Hewett's appointment comes after an international search that began in summer 2022. Current Brookhaven Lab Director Doon Gibbs announced in March 2022 his plans to step down after leading the Laboratory for nearly a decade.
Hewett comes to Brookhaven from SLAC National Accelerator Laboratory in Menlo Park, CA, where she most recently served as associate lab director (ALD) for fundamental physics and chief research officer.
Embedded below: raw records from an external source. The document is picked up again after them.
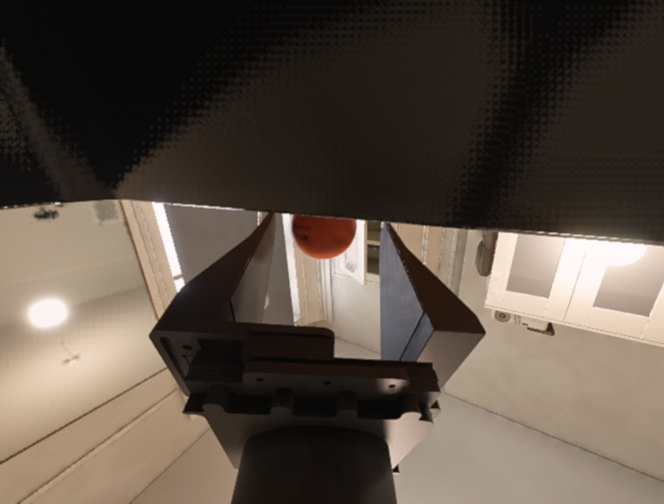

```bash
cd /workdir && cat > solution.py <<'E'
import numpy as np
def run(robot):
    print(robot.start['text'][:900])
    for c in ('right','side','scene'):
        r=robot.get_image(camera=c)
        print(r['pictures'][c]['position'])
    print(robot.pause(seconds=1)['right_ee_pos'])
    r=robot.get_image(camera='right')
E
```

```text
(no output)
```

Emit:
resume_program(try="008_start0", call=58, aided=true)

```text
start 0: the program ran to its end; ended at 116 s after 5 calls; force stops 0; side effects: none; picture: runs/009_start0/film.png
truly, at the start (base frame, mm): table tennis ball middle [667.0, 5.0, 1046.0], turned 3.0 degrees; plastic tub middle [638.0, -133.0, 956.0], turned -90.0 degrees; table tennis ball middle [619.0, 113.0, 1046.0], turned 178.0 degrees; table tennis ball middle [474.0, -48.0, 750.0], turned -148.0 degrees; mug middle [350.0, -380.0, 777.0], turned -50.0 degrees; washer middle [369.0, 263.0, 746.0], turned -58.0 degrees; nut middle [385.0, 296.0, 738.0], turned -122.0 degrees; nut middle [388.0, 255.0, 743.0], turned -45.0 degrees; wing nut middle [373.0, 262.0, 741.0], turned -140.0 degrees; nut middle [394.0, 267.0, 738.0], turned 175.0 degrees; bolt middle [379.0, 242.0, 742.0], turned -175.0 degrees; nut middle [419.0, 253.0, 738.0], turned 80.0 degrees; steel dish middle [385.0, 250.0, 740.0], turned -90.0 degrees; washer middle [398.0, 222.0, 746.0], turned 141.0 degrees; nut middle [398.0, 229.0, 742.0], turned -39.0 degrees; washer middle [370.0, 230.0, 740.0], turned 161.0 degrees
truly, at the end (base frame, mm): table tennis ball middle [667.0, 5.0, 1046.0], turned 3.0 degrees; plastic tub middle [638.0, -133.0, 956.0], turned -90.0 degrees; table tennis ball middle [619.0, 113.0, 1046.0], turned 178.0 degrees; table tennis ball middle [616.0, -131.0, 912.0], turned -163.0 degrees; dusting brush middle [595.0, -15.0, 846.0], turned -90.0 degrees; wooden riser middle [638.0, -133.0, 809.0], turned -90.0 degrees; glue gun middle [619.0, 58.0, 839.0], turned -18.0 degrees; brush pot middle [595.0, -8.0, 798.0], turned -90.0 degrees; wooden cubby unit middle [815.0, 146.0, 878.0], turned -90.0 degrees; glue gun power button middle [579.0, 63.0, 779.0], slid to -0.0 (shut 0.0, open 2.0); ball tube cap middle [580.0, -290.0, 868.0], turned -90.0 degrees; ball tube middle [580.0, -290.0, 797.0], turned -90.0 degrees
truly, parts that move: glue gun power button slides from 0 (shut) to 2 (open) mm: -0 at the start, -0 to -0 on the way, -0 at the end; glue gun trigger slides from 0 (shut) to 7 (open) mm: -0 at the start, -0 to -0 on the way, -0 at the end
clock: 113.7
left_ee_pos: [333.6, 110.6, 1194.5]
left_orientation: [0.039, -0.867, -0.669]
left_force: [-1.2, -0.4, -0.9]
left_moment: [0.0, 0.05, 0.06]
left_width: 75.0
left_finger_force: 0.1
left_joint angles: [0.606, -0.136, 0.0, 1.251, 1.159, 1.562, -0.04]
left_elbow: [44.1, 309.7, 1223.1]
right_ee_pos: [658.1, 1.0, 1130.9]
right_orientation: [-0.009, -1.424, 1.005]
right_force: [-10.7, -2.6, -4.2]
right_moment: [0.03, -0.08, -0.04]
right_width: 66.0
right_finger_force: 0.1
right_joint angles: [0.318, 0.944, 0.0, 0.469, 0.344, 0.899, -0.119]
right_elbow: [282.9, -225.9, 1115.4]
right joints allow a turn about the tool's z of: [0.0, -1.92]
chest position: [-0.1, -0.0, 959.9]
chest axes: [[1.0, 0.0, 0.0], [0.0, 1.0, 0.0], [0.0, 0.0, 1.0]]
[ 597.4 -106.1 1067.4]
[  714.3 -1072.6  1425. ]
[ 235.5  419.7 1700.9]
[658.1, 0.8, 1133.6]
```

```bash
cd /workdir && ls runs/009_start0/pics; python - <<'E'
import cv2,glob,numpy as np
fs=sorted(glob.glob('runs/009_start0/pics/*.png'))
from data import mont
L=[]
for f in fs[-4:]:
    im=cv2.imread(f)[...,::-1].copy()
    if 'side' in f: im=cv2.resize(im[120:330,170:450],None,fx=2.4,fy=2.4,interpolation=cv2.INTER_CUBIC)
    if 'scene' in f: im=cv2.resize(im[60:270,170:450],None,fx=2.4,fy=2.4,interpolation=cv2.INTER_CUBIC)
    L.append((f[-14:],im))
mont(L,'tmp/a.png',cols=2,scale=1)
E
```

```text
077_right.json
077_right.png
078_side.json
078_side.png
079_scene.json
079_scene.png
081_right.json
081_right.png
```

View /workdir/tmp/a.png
She also is a professor of particle physics and astrophysics at SLAC/Stanford University.
“JoAnne brings vital experience and proven leadership skills to further Brookhaven Lab’s game-changing discoveries and innovative breakthroughs that benefit science and society,” said Maurie McInnis, president, Stony Brook University, and co-chair, BSA Board of Directors. “As Brookhaven advances major projects, expands its mission, and further modernizes its campus where scientists are solving the most urgent challenges of our time, we are pleased to welcome her as the Lab's next director.”
"We are so excited to welcome JoAnne Hewett as the next director of Brookhaven National Laboratory,” said BSA Board co-chair Mark Peters, executive vice president for national laboratory management and operations at Battelle. “Her outstanding scientific credentials and management and leadership skills will lead the Lab to new heights of scientific discovery and impactful science and technology in service of our nation.”
Brookhaven Lab celebrated its 75th anniversary in 2022 and is home to seven Nobel Prize-winning discoveries and countless advances. Its 5,322-acre site on eastern Long Island attracts scientists from across the country and around the world, offering them expertise and access to large user facilities with unique capabilities. As DOE’s only multi-program lab in the northeastern U.S., Brookhaven hosts thousands of guest researchers and facility users each year—in-person and virtually—from universities, private industry, and government agencies. The Lab’s annual budget is approximately $700 million, much of which is funded by the DOE and its Office of Science.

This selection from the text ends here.